Epstein, in a telephone interview, said he has not been able to find work since, and he and his wife moved to California in search of jobs.

Epstein said he has had several bartering jobs he found on Craigslist. He drywalled a room in exchange for some tools, he poured a concrete shed floor in return for having a new starter motor installed in his car, and he helped someone set up their TV and stereo system in return for a hot meal.

"Right now, this is what people are doing to get along," said Epstein, who is studying for an electrical engineering degree.

"If you need your faucet fixed and you know auto mechanics, there's definitely a plumber out there who's out of work and has something on his car that needs to be fixed," he said.

Quinn, the boat owner, said he earns a good salary as a project manager for an aviation company and two years ago decided to treat himself to a sailboat.

"People assume that because you have a boat you have lots of money," said Quinn, who said buying the 36-foot craft drained a lot of his cash, which is now much more scarce.

"You don't have to be on the verge of bankruptcy to swap skills," he said.

Judy Berger, founder of http://whatsmineisyours.com, a swapping Web site based in Britain that focuses on fashion, said her site has 22,000 users around the world. She said that her users are swapping about 1,000 items a week and that her site is becoming "less eBay, more Facebook" as swappers create relationships with groups of swappers with similar tastes.

She said more users, mainly women, are pairing off with someone of similar size and fashion sense and constantly refreshing their wardrobe with each other's clothes.

In the current economic climate, Berger said, cashless bartering allows shopaholics to find a less expensive outlet for their habit.

"They are saying, 'I've saved this amount of money this year that I didn't spend on clothes,' " Berger said. "It's a new way of looking at shopping."
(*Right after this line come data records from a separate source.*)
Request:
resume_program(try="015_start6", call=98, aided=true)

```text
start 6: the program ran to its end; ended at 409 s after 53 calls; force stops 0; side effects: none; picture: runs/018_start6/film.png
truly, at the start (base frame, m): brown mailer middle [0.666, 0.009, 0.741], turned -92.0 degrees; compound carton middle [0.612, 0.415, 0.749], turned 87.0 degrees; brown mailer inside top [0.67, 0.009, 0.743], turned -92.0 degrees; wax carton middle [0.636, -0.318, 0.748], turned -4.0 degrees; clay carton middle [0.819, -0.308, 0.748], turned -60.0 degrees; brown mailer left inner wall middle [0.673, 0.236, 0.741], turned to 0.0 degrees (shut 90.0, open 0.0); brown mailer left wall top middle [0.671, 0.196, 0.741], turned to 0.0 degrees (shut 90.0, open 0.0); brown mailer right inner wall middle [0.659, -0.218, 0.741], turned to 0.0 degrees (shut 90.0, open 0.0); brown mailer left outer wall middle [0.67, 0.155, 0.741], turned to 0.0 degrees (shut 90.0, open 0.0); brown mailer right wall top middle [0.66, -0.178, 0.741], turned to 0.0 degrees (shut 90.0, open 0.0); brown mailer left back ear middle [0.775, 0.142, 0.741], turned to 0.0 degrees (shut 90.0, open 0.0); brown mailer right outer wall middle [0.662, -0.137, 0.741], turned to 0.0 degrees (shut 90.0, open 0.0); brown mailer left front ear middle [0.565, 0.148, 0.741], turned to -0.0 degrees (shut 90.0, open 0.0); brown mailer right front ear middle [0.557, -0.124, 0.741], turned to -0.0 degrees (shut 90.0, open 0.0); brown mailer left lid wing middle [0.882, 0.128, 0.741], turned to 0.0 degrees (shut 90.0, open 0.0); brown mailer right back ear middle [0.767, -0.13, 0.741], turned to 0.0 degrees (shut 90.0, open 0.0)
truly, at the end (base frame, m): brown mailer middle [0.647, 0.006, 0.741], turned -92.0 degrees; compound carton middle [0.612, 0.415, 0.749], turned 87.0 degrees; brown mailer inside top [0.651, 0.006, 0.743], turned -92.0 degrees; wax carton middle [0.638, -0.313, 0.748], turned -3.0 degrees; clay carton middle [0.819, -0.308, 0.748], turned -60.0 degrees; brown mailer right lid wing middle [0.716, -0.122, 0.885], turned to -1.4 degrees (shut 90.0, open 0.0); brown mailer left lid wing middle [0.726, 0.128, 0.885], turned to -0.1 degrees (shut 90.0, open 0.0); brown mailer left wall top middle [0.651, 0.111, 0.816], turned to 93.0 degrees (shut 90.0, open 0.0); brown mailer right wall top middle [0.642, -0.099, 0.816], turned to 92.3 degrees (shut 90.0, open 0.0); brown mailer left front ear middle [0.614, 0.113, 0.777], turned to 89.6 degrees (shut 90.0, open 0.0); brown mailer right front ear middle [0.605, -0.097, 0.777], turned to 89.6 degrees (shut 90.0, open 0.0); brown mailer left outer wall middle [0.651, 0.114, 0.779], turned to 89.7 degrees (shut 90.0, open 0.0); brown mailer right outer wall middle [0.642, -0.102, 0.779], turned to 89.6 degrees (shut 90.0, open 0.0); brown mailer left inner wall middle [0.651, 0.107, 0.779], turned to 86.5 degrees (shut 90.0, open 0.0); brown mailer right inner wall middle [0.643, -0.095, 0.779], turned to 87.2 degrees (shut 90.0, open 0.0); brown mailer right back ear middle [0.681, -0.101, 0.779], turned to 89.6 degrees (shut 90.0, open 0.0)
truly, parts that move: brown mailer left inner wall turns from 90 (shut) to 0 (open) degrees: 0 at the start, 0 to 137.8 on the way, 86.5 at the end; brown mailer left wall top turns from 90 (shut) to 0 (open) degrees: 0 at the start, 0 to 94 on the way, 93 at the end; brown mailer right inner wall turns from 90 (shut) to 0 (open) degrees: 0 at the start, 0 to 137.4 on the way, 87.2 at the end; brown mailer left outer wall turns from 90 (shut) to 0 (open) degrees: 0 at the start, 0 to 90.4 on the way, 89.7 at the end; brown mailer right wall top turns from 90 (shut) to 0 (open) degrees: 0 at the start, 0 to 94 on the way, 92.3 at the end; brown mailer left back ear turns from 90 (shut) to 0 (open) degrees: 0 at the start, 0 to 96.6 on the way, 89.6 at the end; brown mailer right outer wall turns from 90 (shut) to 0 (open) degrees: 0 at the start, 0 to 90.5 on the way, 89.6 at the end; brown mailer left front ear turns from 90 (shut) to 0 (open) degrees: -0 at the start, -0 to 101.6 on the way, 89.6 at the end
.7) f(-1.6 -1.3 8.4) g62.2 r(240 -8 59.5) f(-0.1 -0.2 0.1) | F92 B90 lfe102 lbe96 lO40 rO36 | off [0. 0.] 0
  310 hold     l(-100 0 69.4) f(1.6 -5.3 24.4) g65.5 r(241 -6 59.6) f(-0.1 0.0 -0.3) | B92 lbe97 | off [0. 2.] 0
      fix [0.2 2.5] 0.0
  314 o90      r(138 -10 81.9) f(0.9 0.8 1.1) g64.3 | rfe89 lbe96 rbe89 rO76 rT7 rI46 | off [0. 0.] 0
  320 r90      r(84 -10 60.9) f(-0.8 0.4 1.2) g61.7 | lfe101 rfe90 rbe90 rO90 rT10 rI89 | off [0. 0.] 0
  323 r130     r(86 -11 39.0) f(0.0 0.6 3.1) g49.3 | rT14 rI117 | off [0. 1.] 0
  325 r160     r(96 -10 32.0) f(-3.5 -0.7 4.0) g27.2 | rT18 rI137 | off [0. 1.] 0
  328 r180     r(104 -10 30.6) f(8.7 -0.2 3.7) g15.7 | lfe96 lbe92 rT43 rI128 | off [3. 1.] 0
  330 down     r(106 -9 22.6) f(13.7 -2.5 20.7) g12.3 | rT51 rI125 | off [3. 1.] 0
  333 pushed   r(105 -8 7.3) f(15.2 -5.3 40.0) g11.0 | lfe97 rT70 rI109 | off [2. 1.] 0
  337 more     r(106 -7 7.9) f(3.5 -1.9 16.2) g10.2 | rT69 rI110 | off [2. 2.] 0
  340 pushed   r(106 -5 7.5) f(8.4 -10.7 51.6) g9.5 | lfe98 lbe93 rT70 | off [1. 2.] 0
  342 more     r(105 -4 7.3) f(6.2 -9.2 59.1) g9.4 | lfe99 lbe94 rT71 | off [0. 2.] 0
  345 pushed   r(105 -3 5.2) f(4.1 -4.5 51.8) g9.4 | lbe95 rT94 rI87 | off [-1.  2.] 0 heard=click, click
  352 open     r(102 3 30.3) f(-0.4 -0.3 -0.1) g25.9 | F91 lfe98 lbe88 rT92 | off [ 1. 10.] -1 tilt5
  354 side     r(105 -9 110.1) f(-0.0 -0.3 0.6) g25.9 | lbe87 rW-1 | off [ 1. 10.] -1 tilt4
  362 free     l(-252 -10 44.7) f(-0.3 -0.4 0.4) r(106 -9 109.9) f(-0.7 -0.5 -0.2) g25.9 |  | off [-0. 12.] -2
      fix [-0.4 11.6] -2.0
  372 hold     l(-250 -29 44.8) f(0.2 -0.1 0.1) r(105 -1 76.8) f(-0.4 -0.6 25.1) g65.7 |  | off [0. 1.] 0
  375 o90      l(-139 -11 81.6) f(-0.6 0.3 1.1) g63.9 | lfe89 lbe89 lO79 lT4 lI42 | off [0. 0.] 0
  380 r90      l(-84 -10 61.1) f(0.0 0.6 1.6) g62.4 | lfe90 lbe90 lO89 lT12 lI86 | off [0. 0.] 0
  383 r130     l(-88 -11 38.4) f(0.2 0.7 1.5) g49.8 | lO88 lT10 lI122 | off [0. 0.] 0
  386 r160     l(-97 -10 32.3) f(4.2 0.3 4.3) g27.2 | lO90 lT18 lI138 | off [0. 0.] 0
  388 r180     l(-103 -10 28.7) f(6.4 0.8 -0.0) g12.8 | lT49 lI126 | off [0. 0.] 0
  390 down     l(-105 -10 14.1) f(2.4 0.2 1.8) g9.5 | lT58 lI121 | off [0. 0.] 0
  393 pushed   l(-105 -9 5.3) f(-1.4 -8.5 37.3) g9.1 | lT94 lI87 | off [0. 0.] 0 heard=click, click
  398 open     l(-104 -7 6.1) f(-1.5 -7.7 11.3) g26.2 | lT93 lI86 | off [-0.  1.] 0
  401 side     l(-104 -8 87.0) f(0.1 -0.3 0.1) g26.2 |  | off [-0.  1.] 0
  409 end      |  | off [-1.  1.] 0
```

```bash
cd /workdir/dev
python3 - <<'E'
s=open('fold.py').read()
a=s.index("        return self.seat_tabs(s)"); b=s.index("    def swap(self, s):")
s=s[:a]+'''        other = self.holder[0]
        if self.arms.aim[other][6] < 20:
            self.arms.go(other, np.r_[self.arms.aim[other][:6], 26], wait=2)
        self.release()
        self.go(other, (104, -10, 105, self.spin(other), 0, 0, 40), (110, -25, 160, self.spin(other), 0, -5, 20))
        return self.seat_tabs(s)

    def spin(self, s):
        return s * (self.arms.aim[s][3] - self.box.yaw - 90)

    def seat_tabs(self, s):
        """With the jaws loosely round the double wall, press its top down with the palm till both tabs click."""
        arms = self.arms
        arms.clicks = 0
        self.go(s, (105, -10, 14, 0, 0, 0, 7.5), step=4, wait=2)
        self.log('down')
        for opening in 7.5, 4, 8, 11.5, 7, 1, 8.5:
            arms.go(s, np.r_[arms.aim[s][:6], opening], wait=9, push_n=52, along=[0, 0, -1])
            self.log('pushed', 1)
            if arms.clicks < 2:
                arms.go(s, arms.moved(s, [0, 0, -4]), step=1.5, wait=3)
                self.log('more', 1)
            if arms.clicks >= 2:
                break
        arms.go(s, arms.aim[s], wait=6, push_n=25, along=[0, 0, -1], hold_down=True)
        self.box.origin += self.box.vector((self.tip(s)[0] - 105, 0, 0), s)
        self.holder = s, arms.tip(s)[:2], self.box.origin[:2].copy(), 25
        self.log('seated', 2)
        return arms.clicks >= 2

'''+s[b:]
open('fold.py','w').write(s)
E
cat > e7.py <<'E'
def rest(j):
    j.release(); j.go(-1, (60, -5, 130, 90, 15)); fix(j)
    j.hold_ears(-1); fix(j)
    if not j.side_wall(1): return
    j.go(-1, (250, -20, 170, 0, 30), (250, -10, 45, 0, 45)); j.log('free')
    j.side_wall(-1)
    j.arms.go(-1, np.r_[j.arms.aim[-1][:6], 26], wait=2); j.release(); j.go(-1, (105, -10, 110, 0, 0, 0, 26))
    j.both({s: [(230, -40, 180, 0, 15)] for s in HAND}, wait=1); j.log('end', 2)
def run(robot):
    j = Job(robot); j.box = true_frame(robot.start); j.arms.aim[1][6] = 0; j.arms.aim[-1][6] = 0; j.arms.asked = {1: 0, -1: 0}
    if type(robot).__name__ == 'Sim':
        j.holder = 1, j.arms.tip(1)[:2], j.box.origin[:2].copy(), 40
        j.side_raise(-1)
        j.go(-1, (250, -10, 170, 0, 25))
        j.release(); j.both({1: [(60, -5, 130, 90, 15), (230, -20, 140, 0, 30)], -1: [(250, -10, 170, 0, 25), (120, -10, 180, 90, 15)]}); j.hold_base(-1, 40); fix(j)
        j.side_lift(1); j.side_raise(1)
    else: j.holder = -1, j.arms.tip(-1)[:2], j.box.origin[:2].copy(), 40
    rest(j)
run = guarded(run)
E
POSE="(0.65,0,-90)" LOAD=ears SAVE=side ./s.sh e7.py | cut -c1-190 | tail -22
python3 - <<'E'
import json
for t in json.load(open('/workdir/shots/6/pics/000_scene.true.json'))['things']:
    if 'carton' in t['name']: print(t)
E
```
Simon Roberts, 42, from Nottingham, England, has turned swapping into a business.

In February 2008, Roberts had an old Ford van worth about $400. He was out of work and needed money, so on a whim he looked on the Internet and came across Swapz.

He traded his van for an SUV worth about $3,000, he said. The SUV owner needed a van, so he was willing to make the uneven trade.

"It doesn't matter what you got, or what it costs; it's what the other person wants to pay," Roberts said.

In the year since then, Roberts said he has made 39 swaps, and he estimates he is more than $30,000 ahead of where he started. He now owns a bouncy castle company, which he got in a swap for a fancy four-wheel-drive truck. He also owns a Mercedes-Benz and has about $12,000.

He said he got the cash from selling one car, pocketing most of the money but using a bit to buy a cheap car and start swapping all over again.

"Sell your house and get into it," Roberts said. "Honestly, I really would."